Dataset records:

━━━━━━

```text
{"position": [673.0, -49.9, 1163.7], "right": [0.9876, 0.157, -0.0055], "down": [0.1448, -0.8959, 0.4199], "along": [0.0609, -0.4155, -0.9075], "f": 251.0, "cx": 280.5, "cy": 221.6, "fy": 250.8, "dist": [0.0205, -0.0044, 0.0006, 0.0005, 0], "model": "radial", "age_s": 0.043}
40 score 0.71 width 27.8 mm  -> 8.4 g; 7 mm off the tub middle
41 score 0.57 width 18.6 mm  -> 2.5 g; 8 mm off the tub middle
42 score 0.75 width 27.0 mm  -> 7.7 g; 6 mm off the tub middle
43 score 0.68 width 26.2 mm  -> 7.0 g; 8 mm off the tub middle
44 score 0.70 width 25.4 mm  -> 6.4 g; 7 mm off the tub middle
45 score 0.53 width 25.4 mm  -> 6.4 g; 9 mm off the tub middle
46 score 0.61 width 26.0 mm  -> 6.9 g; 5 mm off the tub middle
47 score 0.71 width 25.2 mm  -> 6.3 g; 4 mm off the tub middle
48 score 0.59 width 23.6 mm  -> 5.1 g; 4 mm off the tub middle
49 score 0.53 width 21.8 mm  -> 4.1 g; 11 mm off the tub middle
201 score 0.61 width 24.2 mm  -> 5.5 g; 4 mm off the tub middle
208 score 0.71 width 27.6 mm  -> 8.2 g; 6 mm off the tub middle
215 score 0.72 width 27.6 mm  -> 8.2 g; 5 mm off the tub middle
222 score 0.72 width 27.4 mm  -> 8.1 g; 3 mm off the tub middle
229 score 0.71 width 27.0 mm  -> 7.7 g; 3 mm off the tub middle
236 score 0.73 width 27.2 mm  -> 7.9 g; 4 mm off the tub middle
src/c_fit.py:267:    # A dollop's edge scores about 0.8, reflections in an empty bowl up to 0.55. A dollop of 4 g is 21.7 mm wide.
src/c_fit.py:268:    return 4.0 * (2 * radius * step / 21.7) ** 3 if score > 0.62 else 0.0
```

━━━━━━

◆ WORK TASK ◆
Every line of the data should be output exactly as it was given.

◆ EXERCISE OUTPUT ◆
```text
{"position": [673.0, -49.9, 1163.7], "right": [0.9876, 0.157, -0.0055], "down": [0.1448, -0.8959, 0.4199], "along": [0.0609, -0.4155, -0.9075], "f": 251.0, "cx": 280.5, "cy": 221.6, "fy": 250.8, "dist": [0.0205, -0.0044, 0.0006, 0.0005, 0], "model": "radial", "age_s": 0.043}
40 score 0.71 width 27.8 mm  -> 8.4 g; 7 mm off the tub middle
41 score 0.57 width 18.6 mm  -> 2.5 g; 8 mm off the tub middle
42 score 0.75 width 27.0 mm  -> 7.7 g; 6 mm off the tub middle
43 score 0.68 width 26.2 mm  -> 7.0 g; 8 mm off the tub middle
44 score 0.70 width 25.4 mm  -> 6.4 g; 7 mm off the tub middle
45 score 0.53 width 25.4 mm  -> 6.4 g; 9 mm off the tub middle
46 score 0.61 width 26.0 mm  -> 6.9 g; 5 mm off the tub middle
47 score 0.71 width 25.2 mm  -> 6.3 g; 4 mm off the tub middle
48 score 0.59 width 23.6 mm  -> 5.1 g; 4 mm off the tub middle
49 score 0.53 width 21.8 mm  -> 4.1 g; 11 mm off the tub middle
201 score 0.61 width 24.2 mm  -> 5.5 g; 4 mm off the tub middle
208 score 0.71 width 27.6 mm  -> 8.2 g; 6 mm off the tub middle
215 score 0.72 width 27.6 mm  -> 8.2 g; 5 mm off the tub middle
222 score 0.72 width 27.4 mm  -> 8.1 g; 3 mm off the tub middle
229 score 0.71 width 27.0 mm  -> 7.7 g; 3 mm off the tub middle
236 score 0.73 width 27.2 mm  -> 7.9 g; 4 mm off the tub middle
src/c_fit.py:267:    # A dollop's edge scores about 0.8, reflections in an empty bowl up to 0.55. A dollop of 4 g is 21.7 mm wide.
src/c_fit.py:268:    return 4.0 * (2 * radius * step / 21.7) ** 3 if score > 0.62 else 0.0
```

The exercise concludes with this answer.